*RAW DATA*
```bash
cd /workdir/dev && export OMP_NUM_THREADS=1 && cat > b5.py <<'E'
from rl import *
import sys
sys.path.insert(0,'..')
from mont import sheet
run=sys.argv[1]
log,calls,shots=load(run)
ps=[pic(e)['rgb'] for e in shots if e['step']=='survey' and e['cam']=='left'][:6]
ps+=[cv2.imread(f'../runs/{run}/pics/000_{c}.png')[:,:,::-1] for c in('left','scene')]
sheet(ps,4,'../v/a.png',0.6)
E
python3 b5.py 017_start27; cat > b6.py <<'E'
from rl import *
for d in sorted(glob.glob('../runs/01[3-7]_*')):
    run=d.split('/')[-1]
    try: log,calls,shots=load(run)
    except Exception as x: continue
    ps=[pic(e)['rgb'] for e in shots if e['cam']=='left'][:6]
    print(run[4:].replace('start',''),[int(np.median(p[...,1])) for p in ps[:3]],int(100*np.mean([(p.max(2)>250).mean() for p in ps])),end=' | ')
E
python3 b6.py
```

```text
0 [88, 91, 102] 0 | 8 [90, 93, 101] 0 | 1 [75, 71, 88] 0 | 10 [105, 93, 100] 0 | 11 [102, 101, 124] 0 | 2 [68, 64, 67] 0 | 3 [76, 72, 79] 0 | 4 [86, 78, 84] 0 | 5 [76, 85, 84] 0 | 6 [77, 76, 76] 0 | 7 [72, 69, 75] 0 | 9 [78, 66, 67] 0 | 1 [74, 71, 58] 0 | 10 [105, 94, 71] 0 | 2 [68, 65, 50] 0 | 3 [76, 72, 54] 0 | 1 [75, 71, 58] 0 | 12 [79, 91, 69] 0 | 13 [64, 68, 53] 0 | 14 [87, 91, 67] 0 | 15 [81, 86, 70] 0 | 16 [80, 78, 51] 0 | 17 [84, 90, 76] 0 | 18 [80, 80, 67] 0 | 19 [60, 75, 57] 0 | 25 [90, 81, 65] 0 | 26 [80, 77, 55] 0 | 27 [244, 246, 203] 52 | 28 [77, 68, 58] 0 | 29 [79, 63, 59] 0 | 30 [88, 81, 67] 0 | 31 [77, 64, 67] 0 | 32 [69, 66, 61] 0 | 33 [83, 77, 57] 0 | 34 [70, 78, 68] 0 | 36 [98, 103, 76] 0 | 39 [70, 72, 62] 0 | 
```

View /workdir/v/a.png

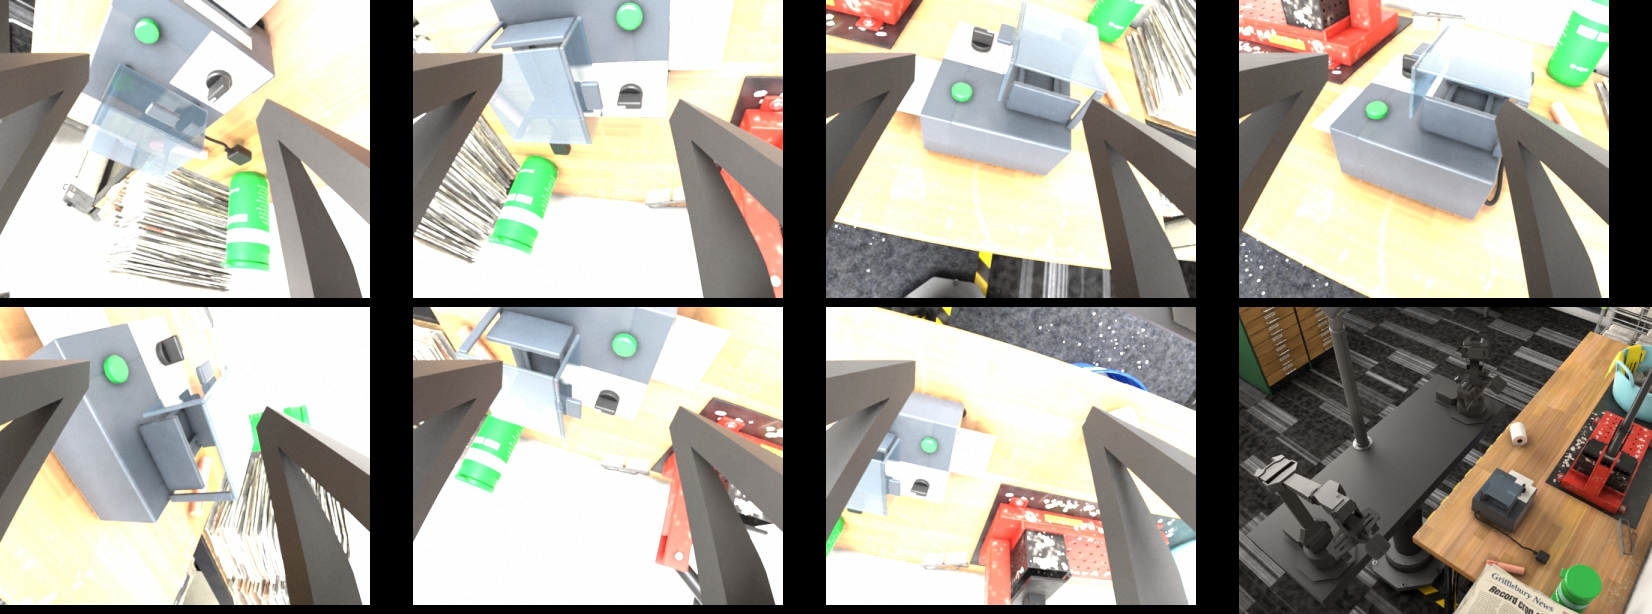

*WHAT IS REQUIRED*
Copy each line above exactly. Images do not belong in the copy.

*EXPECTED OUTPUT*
```bash
cd /workdir/dev && export OMP_NUM_THREADS=1 && cat > b5.py <<'E'
from rl import *
import sys
sys.path.insert(0,'..')
from mont import sheet
run=sys.argv[1]
log,calls,shots=load(run)
ps=[pic(e)['rgb'] for e in shots if e['step']=='survey' and e['cam']=='left'][:6]
ps+=[cv2.imread(f'../runs/{run}/pics/000_{c}.png')[:,:,::-1] for c in('left','scene')]
sheet(ps,4,'../v/a.png',0.6)
E
python3 b5.py 017_start27; cat > b6.py <<'E'
from rl import *
for d in sorted(glob.glob('../runs/01[3-7]_*')):
    run=d.split('/')[-1]
    try: log,calls,shots=load(run)
    except Exception as x: continue
    ps=[pic(e)['rgb'] for e in shots if e['cam']=='left'][:6]
    print(run[4:].replace('start',''),[int(np.median(p[...,1])) for p in ps[:3]],int(100*np.mean([(p.max(2)>250).mean() for p in ps])),end=' | ')
E
python3 b6.py
```

```text
0 [88, 91, 102] 0 | 8 [90, 93, 101] 0 | 1 [75, 71, 88] 0 | 10 [105, 93, 100] 0 | 11 [102, 101, 124] 0 | 2 [68, 64, 67] 0 | 3 [76, 72, 79] 0 | 4 [86, 78, 84] 0 | 5 [76, 85, 84] 0 | 6 [77, 76, 76] 0 | 7 [72, 69, 75] 0 | 9 [78, 66, 67] 0 | 1 [74, 71, 58] 0 | 10 [105, 94, 71] 0 | 2 [68, 65, 50] 0 | 3 [76, 72, 54] 0 | 1 [75, 71, 58] 0 | 12 [79, 91, 69] 0 | 13 [64, 68, 53] 0 | 14 [87, 91, 67] 0 | 15 [81, 86, 70] 0 | 16 [80, 78, 51] 0 | 17 [84, 90, 76] 0 | 18 [80, 80, 67] 0 | 19 [60, 75, 57] 0 | 25 [90, 81, 65] 0 | 26 [80, 77, 55] 0 | 27 [244, 246, 203] 52 | 28 [77, 68, 58] 0 | 29 [79, 63, 59] 0 | 30 [88, 81, 67] 0 | 31 [77, 64, 67] 0 | 32 [69, 66, 61] 0 | 33 [83, 77, 57] 0 | 34 [70, 78, 68] 0 | 36 [98, 103, 76] 0 | 39 [70, 72, 62] 0 | 
```

View /workdir/v/a.png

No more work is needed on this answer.